The Pharisees were the classic legalists. Perhaps they started with good intentions in wanting to clarify things for the public (as in the case of the Sabbath, for instance) but then gradually they started trusting in their legalism for spiritual legitimacy and superiority. That I think is the fundamental problem of legalism -- it leads to pride. It leads to us thinking that we're better than others because we can follow the rules to the letter while the slackos out there are not trying hard enough. Legalism also blinds. When you believe that you're doing a marvellous job keeping the rules, you can't see grace... the modus operandi behind the gospel. Because grace says that you can't keep all the rules (except in some superficial way) and only through Jesus can we please God.

Still, those of us who are responsible for the spiritual well-being of others (teachers, pastors, parents, group leaders) walk a kind of moral tightrope. While we shouldn't judge others according to how they spend their leisure time, we need to be very conscious of those who look up to us as role models. Caring for God's people is a very solemn and sobering responsibility, not to be taken lightly. Lots of things may be permissible but in certain contexts may not be wise.


A Case in Point

I'm a teetotaller from upbringing and from choice. Being a teetotaller might not lead me to being a better Christian compared to say Mary, my MOPS coordinator but it might prevent me from falling into obsessive modes of behaviour. Sadly, there's so much alcohol abuse in this part of the world that it's made me more determined to abstain entirely. It's no skin off my nose as I've never had a taste for it and it's no great sacrifice on my part not to partake in the occasional libation.

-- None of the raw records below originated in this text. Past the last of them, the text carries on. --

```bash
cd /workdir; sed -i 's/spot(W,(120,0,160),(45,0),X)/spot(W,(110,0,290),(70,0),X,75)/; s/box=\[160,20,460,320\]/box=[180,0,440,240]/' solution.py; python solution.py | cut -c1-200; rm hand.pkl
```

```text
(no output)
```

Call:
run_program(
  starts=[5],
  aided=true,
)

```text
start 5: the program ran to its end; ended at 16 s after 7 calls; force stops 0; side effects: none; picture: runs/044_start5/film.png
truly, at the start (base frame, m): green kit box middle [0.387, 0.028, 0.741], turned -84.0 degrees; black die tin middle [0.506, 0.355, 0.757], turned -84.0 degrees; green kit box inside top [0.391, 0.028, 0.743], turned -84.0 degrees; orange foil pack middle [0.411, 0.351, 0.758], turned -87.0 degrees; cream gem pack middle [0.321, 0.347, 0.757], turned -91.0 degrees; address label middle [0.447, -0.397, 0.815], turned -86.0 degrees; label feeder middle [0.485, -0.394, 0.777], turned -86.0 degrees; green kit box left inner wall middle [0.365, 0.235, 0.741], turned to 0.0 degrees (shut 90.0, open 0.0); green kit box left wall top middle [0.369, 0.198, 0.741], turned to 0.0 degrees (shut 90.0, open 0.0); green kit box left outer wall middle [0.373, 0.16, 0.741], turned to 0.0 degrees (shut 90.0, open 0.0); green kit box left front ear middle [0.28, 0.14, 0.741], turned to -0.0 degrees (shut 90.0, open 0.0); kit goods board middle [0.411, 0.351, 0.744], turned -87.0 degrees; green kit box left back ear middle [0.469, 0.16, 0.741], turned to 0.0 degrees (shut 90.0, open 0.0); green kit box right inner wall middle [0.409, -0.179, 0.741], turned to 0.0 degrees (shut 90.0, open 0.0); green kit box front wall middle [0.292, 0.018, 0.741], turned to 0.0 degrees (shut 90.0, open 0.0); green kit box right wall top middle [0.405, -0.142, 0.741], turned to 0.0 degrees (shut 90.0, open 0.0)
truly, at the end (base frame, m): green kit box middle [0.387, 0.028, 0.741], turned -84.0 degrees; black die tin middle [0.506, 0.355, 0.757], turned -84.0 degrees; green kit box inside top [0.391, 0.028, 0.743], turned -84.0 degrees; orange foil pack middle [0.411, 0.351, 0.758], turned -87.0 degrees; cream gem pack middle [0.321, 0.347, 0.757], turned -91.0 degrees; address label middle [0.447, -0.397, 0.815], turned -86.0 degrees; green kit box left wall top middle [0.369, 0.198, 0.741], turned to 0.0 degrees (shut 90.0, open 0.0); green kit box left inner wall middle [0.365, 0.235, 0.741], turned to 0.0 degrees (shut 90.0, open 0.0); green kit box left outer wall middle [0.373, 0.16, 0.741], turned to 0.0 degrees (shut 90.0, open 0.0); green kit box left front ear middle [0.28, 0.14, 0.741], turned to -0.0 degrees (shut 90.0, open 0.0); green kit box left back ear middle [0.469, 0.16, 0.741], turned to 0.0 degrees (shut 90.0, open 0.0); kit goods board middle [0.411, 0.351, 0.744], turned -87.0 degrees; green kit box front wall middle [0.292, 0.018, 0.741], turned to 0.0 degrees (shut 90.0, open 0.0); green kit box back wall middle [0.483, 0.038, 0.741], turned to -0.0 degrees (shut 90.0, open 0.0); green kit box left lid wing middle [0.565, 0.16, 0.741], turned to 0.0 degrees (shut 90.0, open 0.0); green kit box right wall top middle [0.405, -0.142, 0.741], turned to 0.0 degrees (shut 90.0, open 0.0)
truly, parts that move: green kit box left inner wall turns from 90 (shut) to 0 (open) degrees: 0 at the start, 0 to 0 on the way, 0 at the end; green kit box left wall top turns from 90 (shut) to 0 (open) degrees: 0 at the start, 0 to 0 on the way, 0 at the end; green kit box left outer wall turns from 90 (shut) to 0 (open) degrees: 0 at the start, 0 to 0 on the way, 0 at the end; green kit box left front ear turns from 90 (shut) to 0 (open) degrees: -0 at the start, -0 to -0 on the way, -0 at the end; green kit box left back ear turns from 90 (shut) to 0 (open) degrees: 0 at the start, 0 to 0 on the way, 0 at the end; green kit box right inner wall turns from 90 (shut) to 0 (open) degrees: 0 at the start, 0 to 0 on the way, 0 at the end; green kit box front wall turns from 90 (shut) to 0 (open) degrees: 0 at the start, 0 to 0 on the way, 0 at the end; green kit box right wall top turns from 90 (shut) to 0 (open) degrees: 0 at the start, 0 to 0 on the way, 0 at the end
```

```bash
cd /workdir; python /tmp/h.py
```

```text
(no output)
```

I'm not bothered by other Christians drinking wine or beer within certain legal/biblical boundaries but I haven't been bullied into coming to the position that I have. Another perspective that led me to this way of thinking came when I was a young newish TESOL teacher gainfully employed for the first time. I loved socializing with my colleagues but a lot of it revolved around drinking alcohol. Everyone seemed to assume that drunkness was the final destination during the festivities so for me not drinking at all distinguished me in some small way.



In many ways, I'm all for us being hard on ourselves... temptations abound and we're not islands. But we shouldn't put burdens on others where the Bible doesn't, particularly where the good news of Jesus is concerned.  Legalism restricts and enslaves while the gospel frees us to make the right choices at the right time and at the right place.